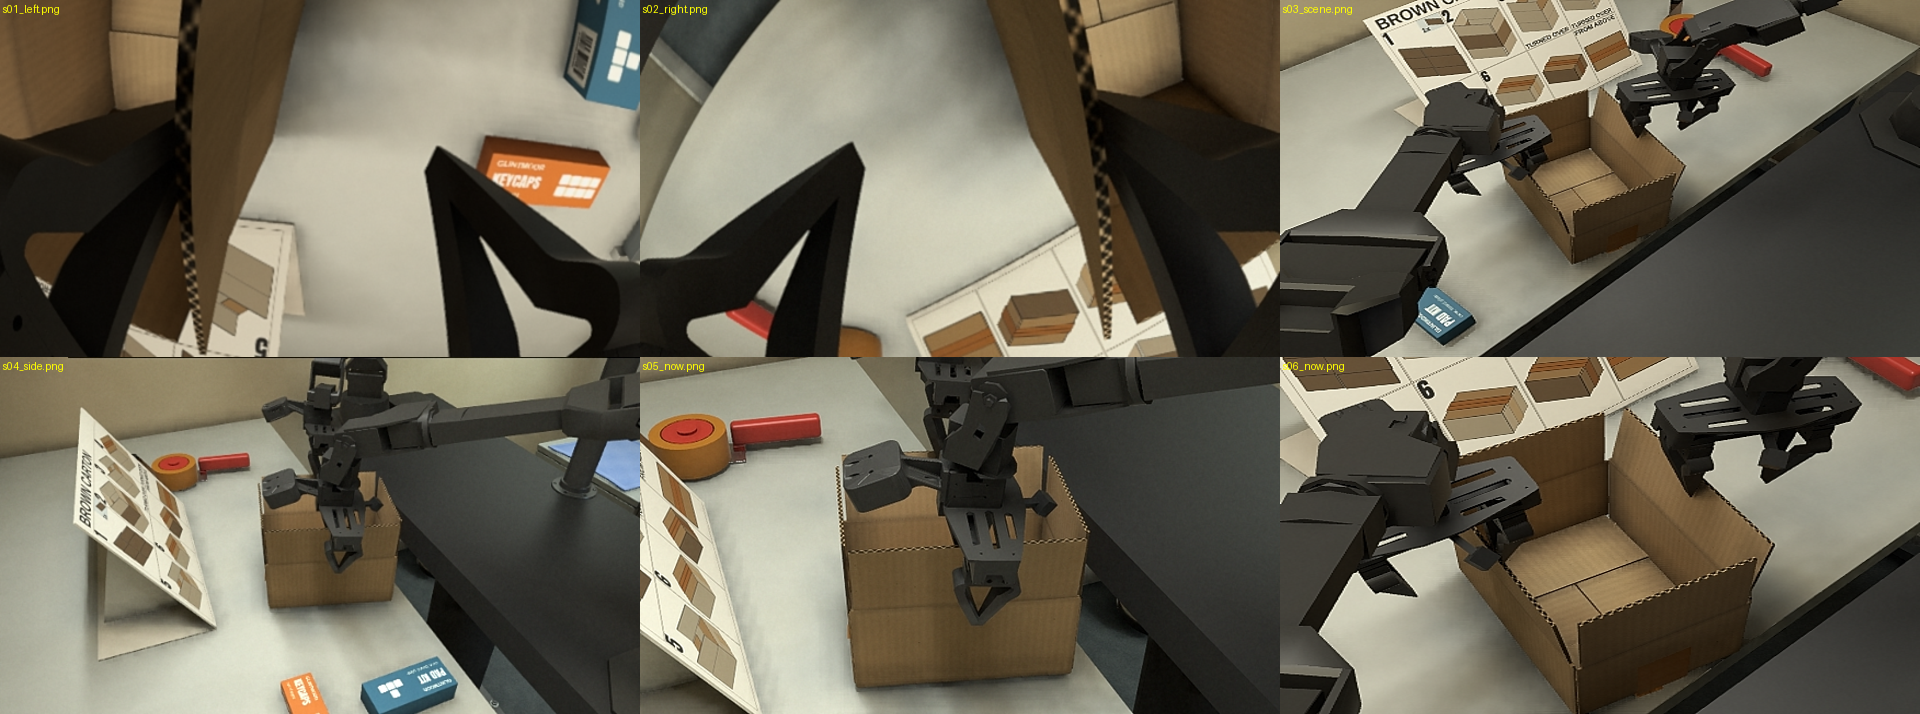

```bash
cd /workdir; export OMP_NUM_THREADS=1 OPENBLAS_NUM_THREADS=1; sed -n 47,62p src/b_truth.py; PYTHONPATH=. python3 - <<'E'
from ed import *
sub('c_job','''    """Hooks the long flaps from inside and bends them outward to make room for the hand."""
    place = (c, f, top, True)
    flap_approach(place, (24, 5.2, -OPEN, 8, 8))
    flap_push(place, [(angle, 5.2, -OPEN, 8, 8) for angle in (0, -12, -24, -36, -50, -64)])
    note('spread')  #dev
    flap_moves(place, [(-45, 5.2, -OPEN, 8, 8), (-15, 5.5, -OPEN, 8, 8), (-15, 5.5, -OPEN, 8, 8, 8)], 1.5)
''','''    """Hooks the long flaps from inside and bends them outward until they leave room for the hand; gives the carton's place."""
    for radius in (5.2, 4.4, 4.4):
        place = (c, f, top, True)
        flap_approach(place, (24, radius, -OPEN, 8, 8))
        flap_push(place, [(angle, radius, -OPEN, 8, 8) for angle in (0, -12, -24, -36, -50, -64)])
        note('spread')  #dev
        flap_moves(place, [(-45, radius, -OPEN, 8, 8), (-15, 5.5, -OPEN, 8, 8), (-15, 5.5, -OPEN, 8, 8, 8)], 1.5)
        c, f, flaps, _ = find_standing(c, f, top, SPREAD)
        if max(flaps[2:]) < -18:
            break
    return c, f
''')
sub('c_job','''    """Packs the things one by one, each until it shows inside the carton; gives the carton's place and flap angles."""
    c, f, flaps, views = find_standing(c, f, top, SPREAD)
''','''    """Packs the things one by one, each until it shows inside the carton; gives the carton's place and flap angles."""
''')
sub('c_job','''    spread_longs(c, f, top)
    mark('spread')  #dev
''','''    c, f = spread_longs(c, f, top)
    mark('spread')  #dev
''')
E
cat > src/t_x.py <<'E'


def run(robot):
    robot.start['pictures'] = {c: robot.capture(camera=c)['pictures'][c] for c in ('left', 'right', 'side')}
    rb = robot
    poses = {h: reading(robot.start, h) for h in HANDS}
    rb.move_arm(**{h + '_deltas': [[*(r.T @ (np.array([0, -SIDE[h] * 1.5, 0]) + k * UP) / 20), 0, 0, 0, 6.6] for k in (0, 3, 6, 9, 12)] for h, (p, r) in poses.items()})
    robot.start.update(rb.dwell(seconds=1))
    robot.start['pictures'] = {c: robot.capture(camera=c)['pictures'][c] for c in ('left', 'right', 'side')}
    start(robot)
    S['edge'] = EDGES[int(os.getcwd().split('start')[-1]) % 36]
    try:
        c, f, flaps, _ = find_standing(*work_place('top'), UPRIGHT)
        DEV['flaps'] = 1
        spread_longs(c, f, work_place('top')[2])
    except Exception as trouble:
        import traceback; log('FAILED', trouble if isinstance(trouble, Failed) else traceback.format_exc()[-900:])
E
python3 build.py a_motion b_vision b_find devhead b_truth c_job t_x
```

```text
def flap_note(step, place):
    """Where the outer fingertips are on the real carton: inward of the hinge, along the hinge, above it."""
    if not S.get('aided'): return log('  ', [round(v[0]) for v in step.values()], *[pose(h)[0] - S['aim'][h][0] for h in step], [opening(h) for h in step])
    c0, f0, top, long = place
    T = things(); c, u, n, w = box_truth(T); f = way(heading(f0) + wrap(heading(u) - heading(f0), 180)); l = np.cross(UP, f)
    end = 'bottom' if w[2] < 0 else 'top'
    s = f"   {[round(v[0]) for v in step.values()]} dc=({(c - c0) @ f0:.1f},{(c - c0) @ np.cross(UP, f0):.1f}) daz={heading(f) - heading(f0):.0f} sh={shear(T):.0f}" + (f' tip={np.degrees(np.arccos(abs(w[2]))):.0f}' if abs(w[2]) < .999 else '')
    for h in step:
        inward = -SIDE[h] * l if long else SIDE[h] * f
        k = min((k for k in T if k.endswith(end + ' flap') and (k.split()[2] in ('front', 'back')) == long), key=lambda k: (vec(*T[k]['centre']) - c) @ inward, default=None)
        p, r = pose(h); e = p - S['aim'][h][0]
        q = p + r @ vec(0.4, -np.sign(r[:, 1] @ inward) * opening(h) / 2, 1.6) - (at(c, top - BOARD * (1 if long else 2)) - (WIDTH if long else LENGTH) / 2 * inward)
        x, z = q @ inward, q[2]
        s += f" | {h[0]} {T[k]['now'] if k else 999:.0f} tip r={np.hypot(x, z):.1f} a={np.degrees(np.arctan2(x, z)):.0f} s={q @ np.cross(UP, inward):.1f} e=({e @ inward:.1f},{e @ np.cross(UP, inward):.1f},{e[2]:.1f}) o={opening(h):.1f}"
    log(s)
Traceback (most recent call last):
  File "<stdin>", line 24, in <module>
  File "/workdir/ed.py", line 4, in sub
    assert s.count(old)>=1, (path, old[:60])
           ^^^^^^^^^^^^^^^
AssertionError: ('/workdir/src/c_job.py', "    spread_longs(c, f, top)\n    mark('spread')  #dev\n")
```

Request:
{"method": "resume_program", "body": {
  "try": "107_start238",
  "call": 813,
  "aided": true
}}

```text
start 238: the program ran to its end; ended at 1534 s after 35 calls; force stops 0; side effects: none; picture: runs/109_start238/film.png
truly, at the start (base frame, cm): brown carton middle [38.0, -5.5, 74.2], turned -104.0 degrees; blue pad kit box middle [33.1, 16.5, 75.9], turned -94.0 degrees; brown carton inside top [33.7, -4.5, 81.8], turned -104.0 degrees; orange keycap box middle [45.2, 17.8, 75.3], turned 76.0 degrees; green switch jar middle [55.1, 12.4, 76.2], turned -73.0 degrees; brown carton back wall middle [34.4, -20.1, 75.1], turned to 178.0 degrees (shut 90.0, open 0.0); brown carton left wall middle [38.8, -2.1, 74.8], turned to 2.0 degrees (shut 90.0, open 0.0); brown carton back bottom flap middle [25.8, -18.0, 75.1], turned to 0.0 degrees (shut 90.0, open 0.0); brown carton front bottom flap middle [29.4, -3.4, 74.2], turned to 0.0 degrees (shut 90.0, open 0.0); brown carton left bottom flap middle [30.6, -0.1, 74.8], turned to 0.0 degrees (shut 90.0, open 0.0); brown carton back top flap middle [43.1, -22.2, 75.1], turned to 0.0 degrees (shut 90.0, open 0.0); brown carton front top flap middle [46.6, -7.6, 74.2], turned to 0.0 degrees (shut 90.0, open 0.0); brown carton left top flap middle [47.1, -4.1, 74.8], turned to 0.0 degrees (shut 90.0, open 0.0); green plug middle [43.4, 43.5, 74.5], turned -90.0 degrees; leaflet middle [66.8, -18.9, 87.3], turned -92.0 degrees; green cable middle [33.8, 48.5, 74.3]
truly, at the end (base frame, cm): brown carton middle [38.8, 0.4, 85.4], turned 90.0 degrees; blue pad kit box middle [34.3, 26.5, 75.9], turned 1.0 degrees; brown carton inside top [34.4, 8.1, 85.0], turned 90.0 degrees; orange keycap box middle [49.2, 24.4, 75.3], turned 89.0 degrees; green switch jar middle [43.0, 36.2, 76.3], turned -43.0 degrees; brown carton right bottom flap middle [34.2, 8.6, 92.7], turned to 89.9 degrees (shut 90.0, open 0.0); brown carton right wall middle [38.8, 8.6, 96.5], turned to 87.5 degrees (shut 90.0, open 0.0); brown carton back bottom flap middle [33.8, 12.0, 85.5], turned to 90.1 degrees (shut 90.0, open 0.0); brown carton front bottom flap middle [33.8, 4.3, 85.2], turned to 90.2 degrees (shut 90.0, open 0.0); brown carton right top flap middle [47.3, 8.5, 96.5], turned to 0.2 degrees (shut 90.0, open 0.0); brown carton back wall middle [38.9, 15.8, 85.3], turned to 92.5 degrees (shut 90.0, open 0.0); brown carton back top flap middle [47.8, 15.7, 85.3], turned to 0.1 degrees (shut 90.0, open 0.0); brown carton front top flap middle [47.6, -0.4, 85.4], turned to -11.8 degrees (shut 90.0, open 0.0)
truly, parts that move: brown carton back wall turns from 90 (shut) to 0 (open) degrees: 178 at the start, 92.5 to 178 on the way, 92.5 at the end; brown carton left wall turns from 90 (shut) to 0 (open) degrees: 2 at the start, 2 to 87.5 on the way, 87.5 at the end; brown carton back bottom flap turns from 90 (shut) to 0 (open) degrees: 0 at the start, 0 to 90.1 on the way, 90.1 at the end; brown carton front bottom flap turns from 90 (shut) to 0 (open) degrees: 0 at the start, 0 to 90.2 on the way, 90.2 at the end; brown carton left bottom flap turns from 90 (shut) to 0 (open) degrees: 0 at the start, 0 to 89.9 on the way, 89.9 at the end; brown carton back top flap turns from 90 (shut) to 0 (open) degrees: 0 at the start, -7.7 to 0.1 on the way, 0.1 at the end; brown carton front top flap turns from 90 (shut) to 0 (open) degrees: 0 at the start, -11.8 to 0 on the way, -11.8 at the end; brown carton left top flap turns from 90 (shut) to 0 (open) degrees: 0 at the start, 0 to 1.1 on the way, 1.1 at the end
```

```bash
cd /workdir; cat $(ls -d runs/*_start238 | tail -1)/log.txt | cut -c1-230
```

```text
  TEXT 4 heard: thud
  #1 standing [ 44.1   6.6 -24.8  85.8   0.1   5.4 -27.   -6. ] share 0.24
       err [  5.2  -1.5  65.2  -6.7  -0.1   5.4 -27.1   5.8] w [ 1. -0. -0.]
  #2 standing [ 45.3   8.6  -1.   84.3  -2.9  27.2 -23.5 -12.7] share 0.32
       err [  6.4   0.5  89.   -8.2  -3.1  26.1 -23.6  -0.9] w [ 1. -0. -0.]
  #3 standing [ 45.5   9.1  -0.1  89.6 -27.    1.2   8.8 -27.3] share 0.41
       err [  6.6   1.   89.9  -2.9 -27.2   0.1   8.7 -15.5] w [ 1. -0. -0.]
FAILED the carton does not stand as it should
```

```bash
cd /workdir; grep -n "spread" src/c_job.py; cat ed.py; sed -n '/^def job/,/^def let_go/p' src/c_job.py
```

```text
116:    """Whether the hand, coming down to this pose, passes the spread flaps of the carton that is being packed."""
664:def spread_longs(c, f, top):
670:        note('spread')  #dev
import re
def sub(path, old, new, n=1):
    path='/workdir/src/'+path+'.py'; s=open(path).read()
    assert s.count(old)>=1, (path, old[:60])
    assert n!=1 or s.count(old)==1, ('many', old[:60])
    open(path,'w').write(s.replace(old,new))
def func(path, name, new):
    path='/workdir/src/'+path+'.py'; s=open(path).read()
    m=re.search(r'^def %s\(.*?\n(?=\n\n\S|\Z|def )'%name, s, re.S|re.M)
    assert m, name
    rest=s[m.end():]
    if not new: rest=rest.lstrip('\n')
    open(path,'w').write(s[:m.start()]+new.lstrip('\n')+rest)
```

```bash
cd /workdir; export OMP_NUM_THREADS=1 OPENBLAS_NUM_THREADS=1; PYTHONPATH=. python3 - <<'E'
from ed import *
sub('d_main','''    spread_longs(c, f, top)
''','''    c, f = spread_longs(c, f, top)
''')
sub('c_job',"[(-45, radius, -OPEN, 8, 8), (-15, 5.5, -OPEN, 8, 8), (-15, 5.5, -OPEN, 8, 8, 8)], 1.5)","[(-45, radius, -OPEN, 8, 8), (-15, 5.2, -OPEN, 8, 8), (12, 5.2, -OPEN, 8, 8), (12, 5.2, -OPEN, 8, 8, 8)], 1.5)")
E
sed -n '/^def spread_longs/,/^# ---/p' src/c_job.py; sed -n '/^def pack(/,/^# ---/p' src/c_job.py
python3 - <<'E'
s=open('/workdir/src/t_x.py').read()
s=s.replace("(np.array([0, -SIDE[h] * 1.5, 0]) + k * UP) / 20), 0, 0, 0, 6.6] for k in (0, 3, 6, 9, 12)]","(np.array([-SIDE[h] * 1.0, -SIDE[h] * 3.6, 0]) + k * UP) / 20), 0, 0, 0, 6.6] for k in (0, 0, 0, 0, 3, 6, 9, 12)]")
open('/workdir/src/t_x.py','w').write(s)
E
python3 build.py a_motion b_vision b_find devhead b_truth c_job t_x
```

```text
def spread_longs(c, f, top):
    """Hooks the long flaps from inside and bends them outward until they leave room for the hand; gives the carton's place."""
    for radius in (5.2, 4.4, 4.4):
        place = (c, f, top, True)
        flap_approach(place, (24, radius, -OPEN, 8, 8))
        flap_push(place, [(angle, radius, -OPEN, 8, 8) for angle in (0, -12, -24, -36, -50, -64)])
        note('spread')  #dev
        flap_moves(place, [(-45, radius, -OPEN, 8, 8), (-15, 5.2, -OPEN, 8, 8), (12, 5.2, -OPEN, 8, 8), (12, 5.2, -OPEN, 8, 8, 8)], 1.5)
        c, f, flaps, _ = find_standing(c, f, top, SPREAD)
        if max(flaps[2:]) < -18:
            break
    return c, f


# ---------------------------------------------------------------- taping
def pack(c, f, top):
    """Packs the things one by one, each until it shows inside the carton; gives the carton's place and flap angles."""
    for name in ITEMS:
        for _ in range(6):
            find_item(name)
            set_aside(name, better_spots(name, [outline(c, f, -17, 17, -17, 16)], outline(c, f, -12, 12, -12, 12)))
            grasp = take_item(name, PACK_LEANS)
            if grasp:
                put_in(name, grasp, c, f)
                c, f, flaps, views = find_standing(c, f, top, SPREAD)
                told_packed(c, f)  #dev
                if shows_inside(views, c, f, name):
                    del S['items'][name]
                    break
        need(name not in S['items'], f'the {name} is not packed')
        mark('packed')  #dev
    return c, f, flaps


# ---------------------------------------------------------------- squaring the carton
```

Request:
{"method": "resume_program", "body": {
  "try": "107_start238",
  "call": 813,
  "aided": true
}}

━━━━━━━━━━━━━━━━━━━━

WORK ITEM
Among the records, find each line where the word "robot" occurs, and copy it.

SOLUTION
def run(robot):
    robot.start['pictures'] = {c: robot.capture(camera=c)['pictures'][c] for c in ('left', 'right', 'side')}
    rb = robot
    poses = {h: reading(robot.start, h) for h in HANDS}
    robot.start.update(rb.dwell(seconds=1))
    robot.start['pictures'] = {c: robot.capture(camera=c)['pictures'][c] for c in ('left', 'right', 'side')}
    start(robot)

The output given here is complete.